Predominantly Non-Cash Bankruptcy Related Charges of $1.8 Billion
Result in Net Quarterly Loss of $1.8 Billion

Mainline Passenger Unit Revenue up 11 percent

Mainline Unit Costs Up 5 percent on 5 percent Lower Capacity
Excluding Fuel, Mainline Unit Costs Down 5 percent





                    CHICAGO, October 31, 2005 - UAL Corporation (OTCBB: UALAQ.OB), the holding company whose primary subsidiary is United Airlines, today reported its third-quarter 2005 financial results.

                    UAL reported third-quarter operating earnings of $165 million, $245 million better than the same quarter last year, despite higher fuel prices for the mainline and regional affiliates negatively impacting fuel expense by $405 million year-over-year. UAL reported a net loss of $1.8 billion, or a loss per basic share of $15.26, which includes $1.8 billion in reorganization items. The company believes the best indicator of United's post-reorganization financial performance is provided by reviewing operating and net earnings excluding restructuring charges. Excluding the reorganization items, UAL earned a net profit for the third quarter totaling $68 million.

                    Reorganization items were primarily driven by $1.7 billion in non-cash aircraft rejection charges.  It is common for the results of operations of companies progressing through Chapter 11 to be impacted by non-cash charges related to their reorganization, especially as restructuring work nears completion.  Charges based on the claims of our creditors are recorded at the amount expected to be allowed by the court. However, as shown in our Plan of Reorganization, these claims are expected to be settled at exit for a minor fraction of the amount of the charges recorded.  Looking forward, the company is expected to record a large gain at exit in 2006 when these claims are settled for less than the amounts originally recorded.  It is important to note that this is a matter of accurate accounting, and that neither the aircraft rejection charges recorded at this time nor the gain expected to be recorded at exit in 2006 have any significant impact on the company's cash position.
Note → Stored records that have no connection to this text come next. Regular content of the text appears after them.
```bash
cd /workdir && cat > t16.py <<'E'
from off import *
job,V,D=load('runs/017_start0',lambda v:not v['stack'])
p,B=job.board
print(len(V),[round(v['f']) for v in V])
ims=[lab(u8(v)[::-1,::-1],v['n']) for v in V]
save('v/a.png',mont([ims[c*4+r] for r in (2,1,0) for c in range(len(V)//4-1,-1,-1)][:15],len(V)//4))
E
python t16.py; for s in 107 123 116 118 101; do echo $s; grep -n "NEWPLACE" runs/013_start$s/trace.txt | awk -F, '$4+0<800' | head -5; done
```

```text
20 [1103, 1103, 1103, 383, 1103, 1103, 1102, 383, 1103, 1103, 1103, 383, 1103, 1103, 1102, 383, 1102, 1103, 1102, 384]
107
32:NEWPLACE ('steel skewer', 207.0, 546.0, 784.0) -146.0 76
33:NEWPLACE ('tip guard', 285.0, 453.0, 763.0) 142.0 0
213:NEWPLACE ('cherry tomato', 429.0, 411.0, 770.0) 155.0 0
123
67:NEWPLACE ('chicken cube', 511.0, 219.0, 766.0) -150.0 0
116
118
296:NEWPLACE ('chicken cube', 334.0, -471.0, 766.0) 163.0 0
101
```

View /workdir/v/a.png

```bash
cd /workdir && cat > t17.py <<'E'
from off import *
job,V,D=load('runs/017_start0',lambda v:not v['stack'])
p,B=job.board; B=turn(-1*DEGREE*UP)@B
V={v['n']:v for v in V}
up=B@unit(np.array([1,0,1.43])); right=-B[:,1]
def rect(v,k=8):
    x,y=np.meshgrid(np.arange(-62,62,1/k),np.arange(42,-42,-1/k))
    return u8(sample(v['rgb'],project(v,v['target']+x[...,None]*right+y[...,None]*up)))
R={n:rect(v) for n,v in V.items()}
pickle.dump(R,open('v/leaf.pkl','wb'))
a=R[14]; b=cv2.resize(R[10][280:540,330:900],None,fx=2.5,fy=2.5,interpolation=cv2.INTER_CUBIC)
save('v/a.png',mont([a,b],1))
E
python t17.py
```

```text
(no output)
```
                    "United is a fundamentally better company today with sustainable improvements across the business and solid operational performance.  The results we are reporting make it clear that we have done well this quarter in overall cost control, especially given the significant reduction in capacity," said Glenn Tilton, United's chairman, CEO and president.  "There is more work to do - and opportunity to be gained - as United becomes even more vigorously competitive in generating revenue and reducing costs."

United's Restructuring Builds Momentum towards Exit

                    In the third quarter of 2005, United achieved significant milestones in its restructuring activities. As part of the recent restructuring efforts, United:

                   * Filed the Plan of Reorganization detailing the company's new structure and business plan;
                   * Set a schedule, agreed by the Creditors' Committee and the Court, which results in an exit from
                      bankruptcy in February, 2006;
                   * Finalized a commitment for $3 billion in all-debt exit financing with JP Morgan and Citibank; and
                   * Received Disclosure Statement approval by the Court allowing the plan solicitation process to begin.

                    "This quarter, United has accomplished a great deal and our restructuring is largely complete. This success demonstrates that we have become adept at meeting the challenges of a changing industry," said Jake Brace, United's executive vice president and chief financial officer. "Third quarter results are strong, despite a $405 million impact from higher fuel prices year-over-year."

Mainline Revenue Results

                    During the quarter, mainline passenger unit revenue increased 11 percent and yield increased 9 percent, compared to third quarter last year. System load factor increased 2 points to 84 percent. Results for the third quarter of 2005 reflect a 3 percent reduction in traffic on a 5 percent reduction in system capacity compared with the same period last year. United achieved one of the highest system length-of-haul adjusted passenger unit revenues in the industry.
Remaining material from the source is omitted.